Some notice must be taken of the influence of nineteenth century science upon the religious temper of the Old South…..The truth seems clear that the Southern scientist did not carry his scientific speculation to the point at which it becomes an interpretation of the whole of life……..but it appears nearer the truth to say that the traditional mind of the South, although it recognized in science a fascinating technology, refused to become absorbed in it to the extent of making it either a philosophy of life or a religion. It thus clung to its inherited religious humanism. Unlike the technician, the average Southerner did not feel that he must do a thing because he found that he could do it. It is highly significant that neither the Jacobinism of the French Revolution nor the scientific materialism of the century which followed was able to draw him from the view that man holds a central position in the universe under divine guidance.


So the Southern people reached the eve of the Civil War one of the few religious people left in the Western World. Into the strange personnel of the Confederate Army, out of “regions that sat in darkness,” poured fighting bishops and prayer-holding generals and through it swept waves of intense religious enthusiasm long lost to history….And when that army went down to defeat, the last barrier to the secular spirit of science, materialism and pragmatism [aka efficiency] was swept away.

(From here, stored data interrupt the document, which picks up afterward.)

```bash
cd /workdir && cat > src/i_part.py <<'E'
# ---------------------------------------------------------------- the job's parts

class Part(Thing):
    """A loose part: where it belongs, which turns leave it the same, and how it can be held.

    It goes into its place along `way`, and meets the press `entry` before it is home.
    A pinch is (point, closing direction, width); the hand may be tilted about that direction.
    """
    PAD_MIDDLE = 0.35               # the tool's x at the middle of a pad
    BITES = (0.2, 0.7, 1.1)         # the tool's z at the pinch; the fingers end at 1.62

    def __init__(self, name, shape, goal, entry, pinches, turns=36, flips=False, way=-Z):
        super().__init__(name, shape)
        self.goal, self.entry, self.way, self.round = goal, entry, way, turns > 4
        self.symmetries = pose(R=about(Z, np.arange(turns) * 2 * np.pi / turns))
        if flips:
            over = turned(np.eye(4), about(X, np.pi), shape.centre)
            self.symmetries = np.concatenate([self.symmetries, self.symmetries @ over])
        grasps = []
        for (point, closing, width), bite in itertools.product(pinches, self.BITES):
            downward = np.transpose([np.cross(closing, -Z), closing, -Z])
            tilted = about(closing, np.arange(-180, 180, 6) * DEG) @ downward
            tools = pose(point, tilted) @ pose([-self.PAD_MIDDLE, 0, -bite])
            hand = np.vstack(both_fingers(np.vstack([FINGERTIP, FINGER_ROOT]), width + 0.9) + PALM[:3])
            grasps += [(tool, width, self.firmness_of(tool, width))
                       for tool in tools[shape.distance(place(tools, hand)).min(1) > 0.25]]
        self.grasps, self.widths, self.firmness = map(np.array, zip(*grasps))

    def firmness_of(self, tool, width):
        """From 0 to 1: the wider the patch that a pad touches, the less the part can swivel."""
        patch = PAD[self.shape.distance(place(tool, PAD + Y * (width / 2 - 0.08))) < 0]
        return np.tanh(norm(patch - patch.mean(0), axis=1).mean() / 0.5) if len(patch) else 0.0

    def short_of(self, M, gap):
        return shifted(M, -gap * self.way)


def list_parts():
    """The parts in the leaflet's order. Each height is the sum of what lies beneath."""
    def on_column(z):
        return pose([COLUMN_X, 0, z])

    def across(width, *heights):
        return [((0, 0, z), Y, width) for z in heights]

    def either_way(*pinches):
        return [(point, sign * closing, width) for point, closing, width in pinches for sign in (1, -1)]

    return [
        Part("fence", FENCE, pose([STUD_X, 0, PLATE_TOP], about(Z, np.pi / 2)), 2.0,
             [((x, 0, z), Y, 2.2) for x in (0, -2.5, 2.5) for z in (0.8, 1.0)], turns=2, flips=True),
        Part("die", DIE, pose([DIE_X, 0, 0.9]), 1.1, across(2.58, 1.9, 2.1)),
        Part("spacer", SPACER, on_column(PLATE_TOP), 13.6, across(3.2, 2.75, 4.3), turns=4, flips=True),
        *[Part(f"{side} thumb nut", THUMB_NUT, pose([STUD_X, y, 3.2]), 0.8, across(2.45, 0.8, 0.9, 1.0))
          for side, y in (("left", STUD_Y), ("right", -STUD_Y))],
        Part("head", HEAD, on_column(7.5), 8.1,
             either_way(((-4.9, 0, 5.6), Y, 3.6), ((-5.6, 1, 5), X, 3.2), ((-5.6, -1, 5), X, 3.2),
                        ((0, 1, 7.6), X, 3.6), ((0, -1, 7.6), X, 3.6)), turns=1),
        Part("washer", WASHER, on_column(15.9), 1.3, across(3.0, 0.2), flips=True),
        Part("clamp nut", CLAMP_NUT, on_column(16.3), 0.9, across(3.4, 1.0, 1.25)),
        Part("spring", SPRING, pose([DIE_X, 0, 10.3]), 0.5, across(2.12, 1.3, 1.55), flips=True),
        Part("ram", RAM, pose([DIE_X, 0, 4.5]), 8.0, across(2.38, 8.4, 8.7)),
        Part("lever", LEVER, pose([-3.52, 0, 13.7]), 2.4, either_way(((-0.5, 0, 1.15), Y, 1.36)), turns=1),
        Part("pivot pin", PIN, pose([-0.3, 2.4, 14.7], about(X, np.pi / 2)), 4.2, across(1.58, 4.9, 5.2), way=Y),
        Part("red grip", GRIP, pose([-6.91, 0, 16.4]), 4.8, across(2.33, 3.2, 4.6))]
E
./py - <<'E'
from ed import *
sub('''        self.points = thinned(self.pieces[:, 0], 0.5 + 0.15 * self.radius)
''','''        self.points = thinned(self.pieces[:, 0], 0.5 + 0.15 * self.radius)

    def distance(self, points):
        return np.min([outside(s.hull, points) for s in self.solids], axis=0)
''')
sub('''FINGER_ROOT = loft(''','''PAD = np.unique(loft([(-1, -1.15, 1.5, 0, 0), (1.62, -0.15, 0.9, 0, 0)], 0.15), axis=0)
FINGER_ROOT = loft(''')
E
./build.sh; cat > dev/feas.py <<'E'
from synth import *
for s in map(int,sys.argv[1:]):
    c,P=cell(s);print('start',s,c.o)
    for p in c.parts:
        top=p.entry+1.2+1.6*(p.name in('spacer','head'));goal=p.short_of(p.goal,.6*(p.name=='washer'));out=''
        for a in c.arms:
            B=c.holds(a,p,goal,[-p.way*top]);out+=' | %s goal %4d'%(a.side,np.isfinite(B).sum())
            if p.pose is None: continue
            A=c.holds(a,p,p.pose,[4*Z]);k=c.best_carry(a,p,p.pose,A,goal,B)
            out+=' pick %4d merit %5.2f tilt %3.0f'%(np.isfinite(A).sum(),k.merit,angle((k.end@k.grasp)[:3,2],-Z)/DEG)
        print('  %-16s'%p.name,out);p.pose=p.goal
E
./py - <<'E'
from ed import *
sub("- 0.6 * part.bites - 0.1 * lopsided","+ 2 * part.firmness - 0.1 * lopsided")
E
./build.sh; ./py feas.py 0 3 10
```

It seems an inescapable inference that in the sphere of religion the Southerner has always been hostile to the spirit of inquiry. He felt that a religion which is intellectual only is no religion. His was a natural piety, expressing itself in uncritical belief and in the experience of conversion, not in an ambition to perfect a system, or to tidy up a world doomed to remain forever deceptive, changeful and evil. For him a moral science made up of postulates and deductions and taking no cognizance of the inscrutable designs of Providence and the ineluctable tragedies of private lives was no substitute. Whether he was a Virginia Episcopalian, dozing in comfortable dogmatic slumber, or a Celt, transplanted to the Appalachian wilderness and responding to the intense emotionalism of the religious rally, he wanted the older religion of dreams and drunkenness---something akin to the rituals of the Medieval Church and the Eleusinian mysteries of the ancients.